遺言を作成する時には遺言執行者をつけなければいけませんか?
1 遺言執行者が必要なケースと不要なケースがあります
遺言を作成する時には、必ず遺言執行者を付ける必要があるわけではありません。
遺言書の内容によって、執行者を付けなければならない場合、遺言執行者を付けた方が良い場合、遺言執行者が不要な場合があります。
2 遺言執行者を付けなければならない遺言
子の認知や相続人の廃除、廃除の取り消しを遺言書で行う場合には、遺言執行者でなければできません。

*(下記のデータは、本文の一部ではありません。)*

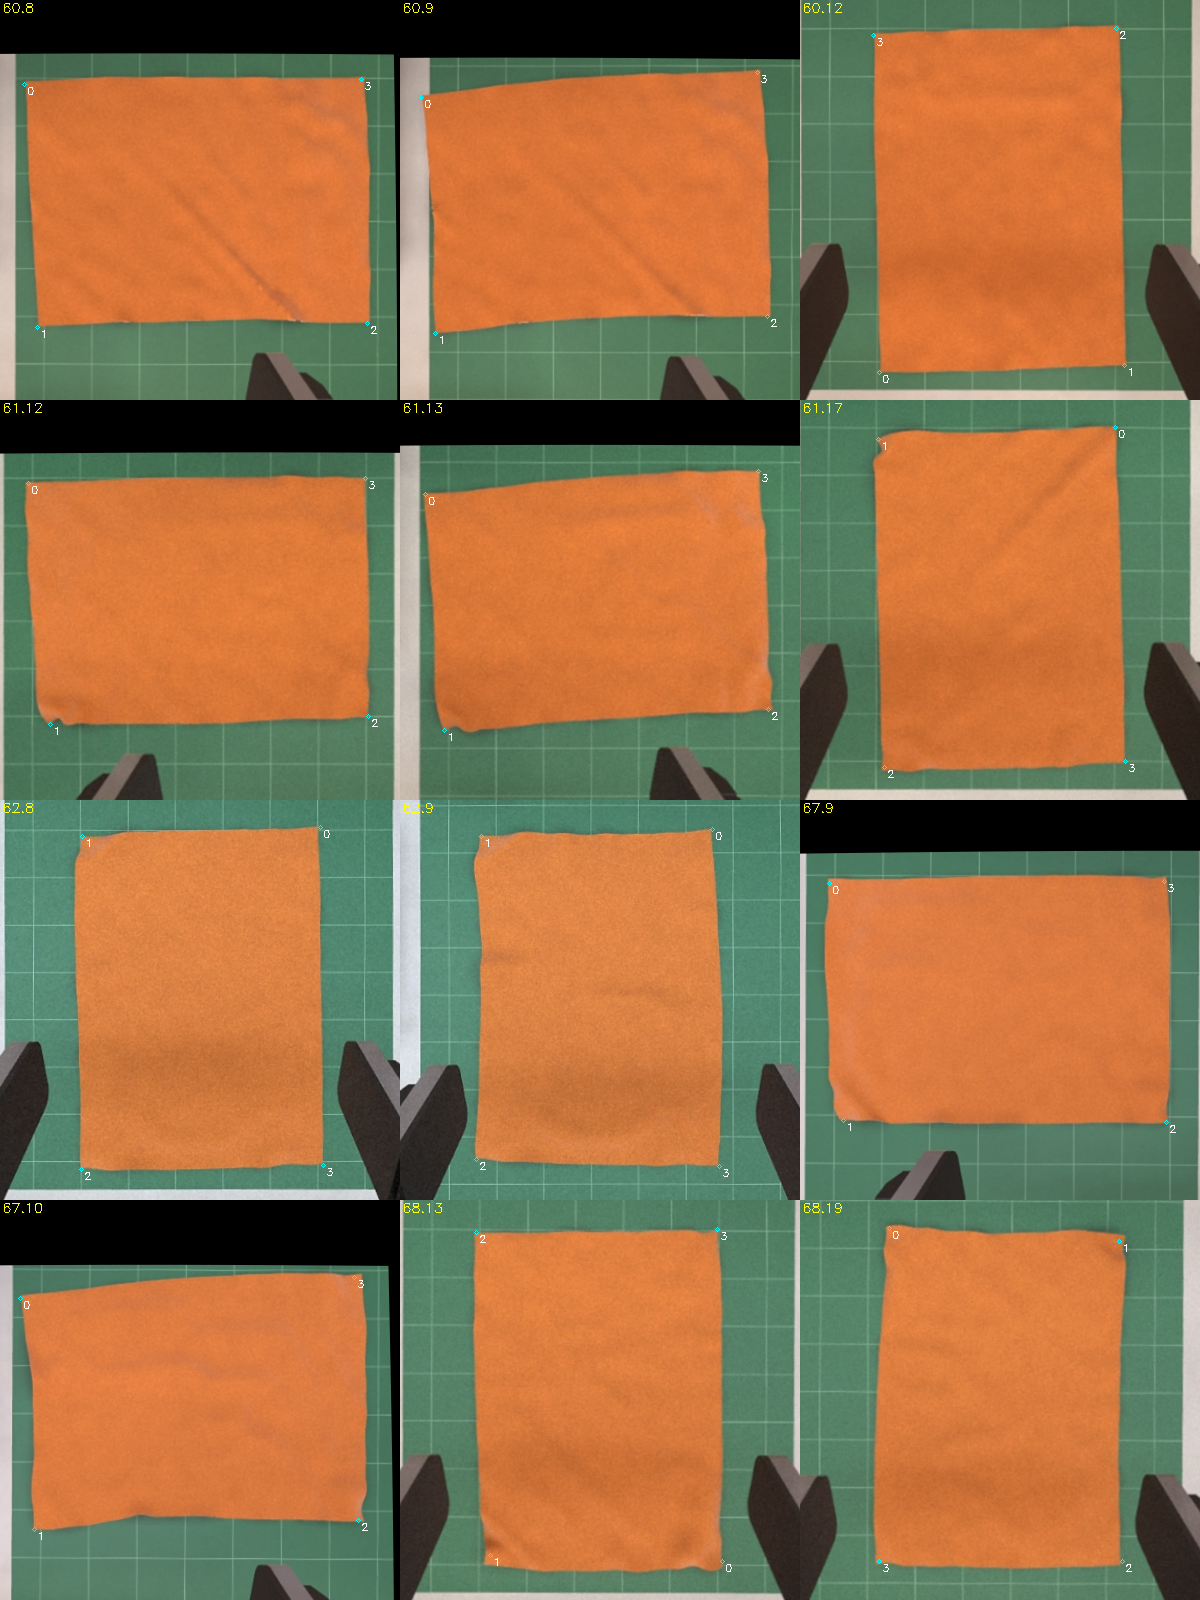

このような遺言を作成する場合には、遺言執行者を指定しておく必要があります。
もし、遺言執行者を指定しなければ、相続発生後に、裁判所で遺言執行者を選任する手続きが必要になり、余計な手間と費用が発生してしまいます。
3 遺言執行者を付けることが望ましい遺言
どんな遺言を作成する場合であっても、その遺言の内容を実現することが不可欠なため、遺言執行者を指定しておくことが望ましいと言えます。
特に、貸金庫がある場合には、貸金庫開扉条項を付けたうえで、遺言執行者を指定することが望ましいです。
遺言執行者であれば、単独で貸金庫を開けることができますが、遺言執行者がいない場合には、相続人全員の同意が必要だからです。
4 遺言執行者を付けなくて良い遺言
認知など相続人の数に関わる事項や、財産をだれに渡すかといった事項を遺言書に記載する場合は、その遺言の内容を実現するために、遺言執行者を付けることが望ましいです。
他方、「家族で仲良くして欲しい」といった事項のみを遺言書に記載する場合は、法的に遺言書の内容を実現する手続きが存在しないため、遺言執行者を指定する必要はありません(厳密に言うと、こういった書面は法的には遺言書とは言えません)。